这个女子,可真是不好相与,稍一松懈就会被她给拆吃入腹了。看来看去,也就夜陵能制约她,他但愿夜陵早日将她给收了,让她安分一点,特别是别来插手他和月儿的事情。
在雪漫转过身之后,骆承宇缓缓运起内力,将双掌贴在了雪漫的背上,开始探索雪漫体内那股据说非常强劲的气流。
成魅在一旁的椅子上坐着,因为有外人在,他一直很沉默,手里捉着一株之前雪漫扯给他的狗尾巴草,时不时轻轻转动两下。
“咦……”骆承宇探到那股气流,与之险险对抗一番之后,额头微微冒汗,雪漫也似乎有些不舒服,回头喘着让他撤回内力。
而在骆承宇撤回内力的时候,他突然轻轻地‘咦’了一声,好似发现了什么,并且脸色为之变了一变。

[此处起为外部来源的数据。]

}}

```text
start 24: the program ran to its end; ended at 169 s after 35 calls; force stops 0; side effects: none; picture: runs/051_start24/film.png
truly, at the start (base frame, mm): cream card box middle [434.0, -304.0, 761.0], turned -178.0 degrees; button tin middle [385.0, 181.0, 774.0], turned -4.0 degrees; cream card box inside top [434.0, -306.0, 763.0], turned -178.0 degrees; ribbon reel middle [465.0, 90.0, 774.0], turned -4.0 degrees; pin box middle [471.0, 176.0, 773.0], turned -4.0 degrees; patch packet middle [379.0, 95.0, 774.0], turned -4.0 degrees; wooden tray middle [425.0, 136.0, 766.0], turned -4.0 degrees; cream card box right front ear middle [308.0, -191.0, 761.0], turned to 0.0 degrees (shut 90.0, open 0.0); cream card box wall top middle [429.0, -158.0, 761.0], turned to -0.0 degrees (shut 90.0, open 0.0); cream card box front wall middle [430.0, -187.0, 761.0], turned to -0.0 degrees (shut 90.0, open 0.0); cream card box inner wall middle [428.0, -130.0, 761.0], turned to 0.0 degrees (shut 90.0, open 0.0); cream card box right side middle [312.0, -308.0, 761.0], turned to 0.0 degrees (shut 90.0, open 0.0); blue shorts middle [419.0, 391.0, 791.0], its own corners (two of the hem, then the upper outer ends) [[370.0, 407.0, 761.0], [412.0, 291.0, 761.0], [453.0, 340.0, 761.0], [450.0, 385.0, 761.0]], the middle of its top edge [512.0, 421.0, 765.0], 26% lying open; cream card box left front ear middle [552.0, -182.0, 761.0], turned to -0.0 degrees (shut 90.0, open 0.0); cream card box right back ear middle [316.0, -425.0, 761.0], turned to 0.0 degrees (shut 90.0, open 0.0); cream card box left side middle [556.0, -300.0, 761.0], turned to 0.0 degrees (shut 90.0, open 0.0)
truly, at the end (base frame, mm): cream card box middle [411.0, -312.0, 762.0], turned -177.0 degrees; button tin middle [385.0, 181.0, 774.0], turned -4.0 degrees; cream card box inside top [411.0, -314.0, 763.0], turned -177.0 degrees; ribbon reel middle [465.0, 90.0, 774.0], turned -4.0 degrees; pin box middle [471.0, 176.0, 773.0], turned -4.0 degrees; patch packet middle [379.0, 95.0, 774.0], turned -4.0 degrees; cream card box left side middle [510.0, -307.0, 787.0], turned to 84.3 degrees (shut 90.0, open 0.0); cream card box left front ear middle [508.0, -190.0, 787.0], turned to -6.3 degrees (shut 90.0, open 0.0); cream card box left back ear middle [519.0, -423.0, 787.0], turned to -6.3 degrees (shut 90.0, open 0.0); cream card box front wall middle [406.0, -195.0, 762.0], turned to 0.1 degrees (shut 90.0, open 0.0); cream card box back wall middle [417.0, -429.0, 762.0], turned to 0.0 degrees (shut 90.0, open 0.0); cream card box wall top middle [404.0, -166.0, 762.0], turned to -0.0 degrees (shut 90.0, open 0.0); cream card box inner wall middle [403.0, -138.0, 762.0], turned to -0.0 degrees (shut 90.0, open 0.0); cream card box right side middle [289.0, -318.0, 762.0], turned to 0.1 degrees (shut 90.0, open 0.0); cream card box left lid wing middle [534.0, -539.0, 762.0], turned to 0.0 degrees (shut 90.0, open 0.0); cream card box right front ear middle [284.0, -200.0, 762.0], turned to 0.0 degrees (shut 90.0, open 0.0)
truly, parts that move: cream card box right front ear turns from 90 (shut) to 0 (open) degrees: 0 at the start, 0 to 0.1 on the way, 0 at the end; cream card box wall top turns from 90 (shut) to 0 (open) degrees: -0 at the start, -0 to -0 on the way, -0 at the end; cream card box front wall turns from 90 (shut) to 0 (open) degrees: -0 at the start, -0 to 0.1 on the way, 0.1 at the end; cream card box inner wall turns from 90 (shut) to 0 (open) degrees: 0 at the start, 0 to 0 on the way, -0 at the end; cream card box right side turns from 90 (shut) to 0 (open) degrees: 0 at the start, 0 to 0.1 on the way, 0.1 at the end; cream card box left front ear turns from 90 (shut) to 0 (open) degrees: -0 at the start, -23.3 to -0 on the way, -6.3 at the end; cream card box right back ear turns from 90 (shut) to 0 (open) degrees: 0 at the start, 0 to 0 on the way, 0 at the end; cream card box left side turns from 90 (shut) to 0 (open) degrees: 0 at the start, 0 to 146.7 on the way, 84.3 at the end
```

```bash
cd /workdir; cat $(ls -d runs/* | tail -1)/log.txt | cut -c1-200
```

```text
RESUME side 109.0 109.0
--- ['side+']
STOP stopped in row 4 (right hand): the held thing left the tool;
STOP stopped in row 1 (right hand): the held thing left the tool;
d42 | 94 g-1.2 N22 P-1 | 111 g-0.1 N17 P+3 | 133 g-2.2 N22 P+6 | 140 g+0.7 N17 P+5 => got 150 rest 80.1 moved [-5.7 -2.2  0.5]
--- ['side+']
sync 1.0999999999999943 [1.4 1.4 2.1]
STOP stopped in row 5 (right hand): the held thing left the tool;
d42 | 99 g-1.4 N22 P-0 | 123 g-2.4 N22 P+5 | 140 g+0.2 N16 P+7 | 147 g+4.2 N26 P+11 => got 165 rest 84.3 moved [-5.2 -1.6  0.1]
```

雪漫还没转回头,因此将骆承宇这番变化看在了眼里,待骆承宇收回手之后,她就转身看着骆承宇,问道:“你是不是发现什么了?”
骆承宇的脸色已然恢复常态,他淡定地摇头道:“没有。”
“那你咦什么?”雪漫显然不信。
骆承宇勾起一抹清冷笑意:“因为那股气流太强,差点反噬到我,所以我才惊了一下。”
雪漫看着骆承宇,他虽然面色平静,眼神镇定,但她就是不信他的半个字。他那一声‘咦’,明明是带有惊讶的意思,怎么可能是被那强劲气流惊到?
“看来,你是不想跟喜悦姐和好了。”她冷笑一声,“我能坑你一次,也能坑你二次。”
骆承宇眼角微微一抽,半晌后默默起身:“我去跟夜王说,我无能为力。”
然后,挥一挥衣袖,不带走一片云彩。
雪漫恼怒地哼了一声,心想这个老男人一定是察觉到这股气流的来历了,说不定他已经知道是谁对她出的手!不过,她拿陈惜月威胁他都没用,看来对她出手的人骆承宇也有所忌惮。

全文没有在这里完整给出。